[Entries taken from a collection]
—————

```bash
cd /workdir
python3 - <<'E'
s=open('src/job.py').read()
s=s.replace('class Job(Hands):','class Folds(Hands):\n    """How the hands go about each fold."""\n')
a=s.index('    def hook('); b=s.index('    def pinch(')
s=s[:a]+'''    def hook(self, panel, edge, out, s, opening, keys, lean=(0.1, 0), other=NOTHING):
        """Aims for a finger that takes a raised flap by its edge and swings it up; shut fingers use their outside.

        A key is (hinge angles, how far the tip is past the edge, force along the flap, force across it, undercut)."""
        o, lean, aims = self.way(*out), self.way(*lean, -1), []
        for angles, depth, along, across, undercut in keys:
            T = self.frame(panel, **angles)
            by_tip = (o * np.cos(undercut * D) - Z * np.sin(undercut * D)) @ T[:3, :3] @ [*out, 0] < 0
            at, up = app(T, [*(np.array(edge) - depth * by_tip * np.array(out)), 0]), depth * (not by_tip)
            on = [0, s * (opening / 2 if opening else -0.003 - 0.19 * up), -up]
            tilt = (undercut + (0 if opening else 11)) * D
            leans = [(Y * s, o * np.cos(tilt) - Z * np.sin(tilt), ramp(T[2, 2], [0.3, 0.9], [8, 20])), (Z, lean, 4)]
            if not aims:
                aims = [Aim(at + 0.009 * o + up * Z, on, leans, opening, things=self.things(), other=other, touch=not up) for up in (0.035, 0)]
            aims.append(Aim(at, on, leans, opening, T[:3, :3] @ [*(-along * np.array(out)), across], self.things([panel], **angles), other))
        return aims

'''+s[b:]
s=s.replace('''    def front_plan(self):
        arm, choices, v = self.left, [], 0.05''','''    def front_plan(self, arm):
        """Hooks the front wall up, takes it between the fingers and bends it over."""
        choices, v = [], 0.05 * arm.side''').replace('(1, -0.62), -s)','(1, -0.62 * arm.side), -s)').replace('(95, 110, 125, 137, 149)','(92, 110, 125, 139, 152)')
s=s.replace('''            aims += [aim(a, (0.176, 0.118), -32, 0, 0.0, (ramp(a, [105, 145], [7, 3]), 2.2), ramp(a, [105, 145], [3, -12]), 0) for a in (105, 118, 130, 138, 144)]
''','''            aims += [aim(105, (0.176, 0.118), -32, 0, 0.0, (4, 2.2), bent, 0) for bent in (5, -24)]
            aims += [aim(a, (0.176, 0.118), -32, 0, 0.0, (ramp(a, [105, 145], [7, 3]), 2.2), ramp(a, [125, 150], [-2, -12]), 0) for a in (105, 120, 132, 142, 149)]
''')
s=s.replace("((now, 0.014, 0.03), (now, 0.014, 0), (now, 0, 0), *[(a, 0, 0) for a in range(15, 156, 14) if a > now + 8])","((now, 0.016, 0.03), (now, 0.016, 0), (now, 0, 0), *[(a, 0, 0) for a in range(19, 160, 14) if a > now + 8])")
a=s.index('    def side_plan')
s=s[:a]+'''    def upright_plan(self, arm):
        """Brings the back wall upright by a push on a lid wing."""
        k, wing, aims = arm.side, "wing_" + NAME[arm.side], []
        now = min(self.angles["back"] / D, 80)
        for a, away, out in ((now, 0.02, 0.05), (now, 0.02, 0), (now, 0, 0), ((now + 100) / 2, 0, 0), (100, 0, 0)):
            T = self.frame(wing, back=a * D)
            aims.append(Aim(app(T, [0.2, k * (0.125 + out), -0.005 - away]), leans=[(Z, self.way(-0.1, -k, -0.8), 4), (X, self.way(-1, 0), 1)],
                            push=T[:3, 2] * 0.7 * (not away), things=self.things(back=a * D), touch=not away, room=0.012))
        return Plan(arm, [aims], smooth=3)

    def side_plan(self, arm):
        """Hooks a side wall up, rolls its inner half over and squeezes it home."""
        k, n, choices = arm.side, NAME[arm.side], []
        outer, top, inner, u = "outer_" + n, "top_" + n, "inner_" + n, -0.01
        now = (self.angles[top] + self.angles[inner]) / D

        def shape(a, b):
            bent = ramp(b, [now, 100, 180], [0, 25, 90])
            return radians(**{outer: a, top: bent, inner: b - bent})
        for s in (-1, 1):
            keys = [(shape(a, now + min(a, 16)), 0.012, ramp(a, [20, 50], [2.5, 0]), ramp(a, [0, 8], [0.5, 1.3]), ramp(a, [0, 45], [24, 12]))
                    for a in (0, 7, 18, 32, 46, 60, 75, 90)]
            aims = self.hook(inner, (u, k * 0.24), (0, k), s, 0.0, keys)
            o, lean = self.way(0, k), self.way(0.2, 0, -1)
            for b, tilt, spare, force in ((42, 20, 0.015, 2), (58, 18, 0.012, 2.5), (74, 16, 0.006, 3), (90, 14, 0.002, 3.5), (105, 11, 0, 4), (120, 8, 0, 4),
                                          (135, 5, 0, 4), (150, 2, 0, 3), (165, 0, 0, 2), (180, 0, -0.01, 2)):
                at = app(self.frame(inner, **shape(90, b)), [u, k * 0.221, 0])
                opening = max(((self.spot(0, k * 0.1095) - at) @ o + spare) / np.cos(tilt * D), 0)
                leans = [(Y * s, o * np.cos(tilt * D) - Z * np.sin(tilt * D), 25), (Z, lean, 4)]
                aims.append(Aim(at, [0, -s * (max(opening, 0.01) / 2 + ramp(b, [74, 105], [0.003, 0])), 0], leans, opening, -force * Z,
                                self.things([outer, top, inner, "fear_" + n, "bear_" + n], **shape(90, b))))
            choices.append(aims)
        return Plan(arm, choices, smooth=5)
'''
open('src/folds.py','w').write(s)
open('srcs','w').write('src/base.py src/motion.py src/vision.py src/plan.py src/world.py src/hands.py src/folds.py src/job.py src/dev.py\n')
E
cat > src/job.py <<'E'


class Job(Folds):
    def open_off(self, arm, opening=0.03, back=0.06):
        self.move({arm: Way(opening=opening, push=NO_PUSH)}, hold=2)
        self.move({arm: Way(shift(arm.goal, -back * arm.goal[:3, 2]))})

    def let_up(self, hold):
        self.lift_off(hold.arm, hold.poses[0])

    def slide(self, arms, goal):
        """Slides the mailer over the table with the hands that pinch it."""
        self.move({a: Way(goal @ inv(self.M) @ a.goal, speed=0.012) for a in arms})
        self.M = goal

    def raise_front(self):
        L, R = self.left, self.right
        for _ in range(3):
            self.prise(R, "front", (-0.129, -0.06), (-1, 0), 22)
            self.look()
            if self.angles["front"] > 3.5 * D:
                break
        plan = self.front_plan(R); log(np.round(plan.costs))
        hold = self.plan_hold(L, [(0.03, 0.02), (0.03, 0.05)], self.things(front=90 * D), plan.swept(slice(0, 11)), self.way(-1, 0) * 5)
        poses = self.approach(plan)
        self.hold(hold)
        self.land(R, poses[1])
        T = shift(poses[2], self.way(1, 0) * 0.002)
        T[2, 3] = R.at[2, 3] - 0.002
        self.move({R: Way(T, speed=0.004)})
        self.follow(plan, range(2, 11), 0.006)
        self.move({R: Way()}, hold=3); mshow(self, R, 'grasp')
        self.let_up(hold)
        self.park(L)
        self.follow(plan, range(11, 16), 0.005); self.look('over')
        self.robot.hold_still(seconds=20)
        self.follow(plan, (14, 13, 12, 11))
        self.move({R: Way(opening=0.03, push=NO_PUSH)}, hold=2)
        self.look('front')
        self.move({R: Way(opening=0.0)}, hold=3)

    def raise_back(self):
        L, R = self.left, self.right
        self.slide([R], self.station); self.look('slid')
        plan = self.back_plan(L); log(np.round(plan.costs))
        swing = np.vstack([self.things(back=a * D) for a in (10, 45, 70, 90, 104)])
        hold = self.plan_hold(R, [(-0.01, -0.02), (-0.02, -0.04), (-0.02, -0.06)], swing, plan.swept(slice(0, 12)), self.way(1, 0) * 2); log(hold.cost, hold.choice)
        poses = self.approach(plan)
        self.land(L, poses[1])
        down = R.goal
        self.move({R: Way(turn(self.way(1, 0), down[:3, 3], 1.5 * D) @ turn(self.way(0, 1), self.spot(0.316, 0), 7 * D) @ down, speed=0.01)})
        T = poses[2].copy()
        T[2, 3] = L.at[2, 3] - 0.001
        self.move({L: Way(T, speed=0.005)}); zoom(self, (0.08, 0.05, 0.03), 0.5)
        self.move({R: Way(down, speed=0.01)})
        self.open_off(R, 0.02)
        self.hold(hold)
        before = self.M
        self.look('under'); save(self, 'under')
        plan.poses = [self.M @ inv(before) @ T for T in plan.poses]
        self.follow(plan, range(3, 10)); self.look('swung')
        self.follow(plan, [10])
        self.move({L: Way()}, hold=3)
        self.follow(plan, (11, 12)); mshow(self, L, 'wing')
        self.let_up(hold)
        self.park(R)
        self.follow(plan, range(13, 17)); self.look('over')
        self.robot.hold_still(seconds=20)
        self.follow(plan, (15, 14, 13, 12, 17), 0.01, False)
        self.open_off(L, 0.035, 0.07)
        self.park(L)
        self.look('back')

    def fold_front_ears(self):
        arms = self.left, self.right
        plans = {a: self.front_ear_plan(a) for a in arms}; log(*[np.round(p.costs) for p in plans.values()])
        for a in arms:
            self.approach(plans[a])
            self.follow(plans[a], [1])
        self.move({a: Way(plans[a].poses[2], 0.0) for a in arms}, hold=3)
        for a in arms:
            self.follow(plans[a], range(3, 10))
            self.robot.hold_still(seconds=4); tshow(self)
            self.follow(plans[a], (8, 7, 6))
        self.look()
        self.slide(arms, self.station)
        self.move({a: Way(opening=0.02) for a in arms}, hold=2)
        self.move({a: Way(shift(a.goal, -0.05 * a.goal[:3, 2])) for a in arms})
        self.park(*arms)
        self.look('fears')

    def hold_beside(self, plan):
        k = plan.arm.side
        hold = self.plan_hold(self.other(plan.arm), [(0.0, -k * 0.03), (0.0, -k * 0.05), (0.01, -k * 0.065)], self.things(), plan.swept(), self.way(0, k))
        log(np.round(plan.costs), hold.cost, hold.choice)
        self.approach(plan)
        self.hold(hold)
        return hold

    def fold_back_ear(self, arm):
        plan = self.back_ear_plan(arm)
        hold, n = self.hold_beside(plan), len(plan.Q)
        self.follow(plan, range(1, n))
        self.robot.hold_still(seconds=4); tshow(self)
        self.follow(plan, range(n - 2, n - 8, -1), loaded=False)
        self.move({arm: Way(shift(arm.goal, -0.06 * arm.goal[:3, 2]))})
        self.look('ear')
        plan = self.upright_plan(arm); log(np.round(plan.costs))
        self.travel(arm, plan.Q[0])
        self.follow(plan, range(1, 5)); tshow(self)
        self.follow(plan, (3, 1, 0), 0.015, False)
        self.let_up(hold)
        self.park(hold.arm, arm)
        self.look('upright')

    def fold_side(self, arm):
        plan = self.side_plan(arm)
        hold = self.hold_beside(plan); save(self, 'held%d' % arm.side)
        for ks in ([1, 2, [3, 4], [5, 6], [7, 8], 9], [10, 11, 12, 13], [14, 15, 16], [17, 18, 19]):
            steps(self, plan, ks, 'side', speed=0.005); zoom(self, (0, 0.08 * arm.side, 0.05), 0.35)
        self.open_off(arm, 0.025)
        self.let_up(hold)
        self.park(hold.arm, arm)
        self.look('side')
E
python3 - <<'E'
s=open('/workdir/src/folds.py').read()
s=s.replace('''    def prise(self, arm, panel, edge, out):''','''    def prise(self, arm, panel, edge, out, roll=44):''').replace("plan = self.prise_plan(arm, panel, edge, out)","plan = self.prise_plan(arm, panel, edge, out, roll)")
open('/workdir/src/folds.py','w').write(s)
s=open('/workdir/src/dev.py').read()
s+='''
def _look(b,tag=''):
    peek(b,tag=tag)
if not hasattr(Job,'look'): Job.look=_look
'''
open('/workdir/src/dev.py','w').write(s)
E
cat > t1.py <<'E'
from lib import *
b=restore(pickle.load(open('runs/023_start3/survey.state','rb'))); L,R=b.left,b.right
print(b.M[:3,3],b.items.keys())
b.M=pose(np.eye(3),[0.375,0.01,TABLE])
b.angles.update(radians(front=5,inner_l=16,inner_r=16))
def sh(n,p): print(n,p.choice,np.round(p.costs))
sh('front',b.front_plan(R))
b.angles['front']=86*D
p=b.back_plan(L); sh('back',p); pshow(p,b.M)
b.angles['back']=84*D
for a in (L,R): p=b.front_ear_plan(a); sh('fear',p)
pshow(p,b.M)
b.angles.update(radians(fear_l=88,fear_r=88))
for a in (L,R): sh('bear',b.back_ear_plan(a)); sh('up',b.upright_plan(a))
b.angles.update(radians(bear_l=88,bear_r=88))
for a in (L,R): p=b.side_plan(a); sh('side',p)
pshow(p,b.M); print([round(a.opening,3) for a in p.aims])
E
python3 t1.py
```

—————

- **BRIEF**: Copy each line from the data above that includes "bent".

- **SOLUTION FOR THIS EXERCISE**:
''','''            aims += [aim(105, (0.176, 0.118), -32, 0, 0.0, (4, 2.2), bent, 0) for bent in (5, -24)]
            bent = ramp(b, [now, 100, 180], [0, 25, 90])
            return radians(**{outer: a, top: bent, inner: b - bent})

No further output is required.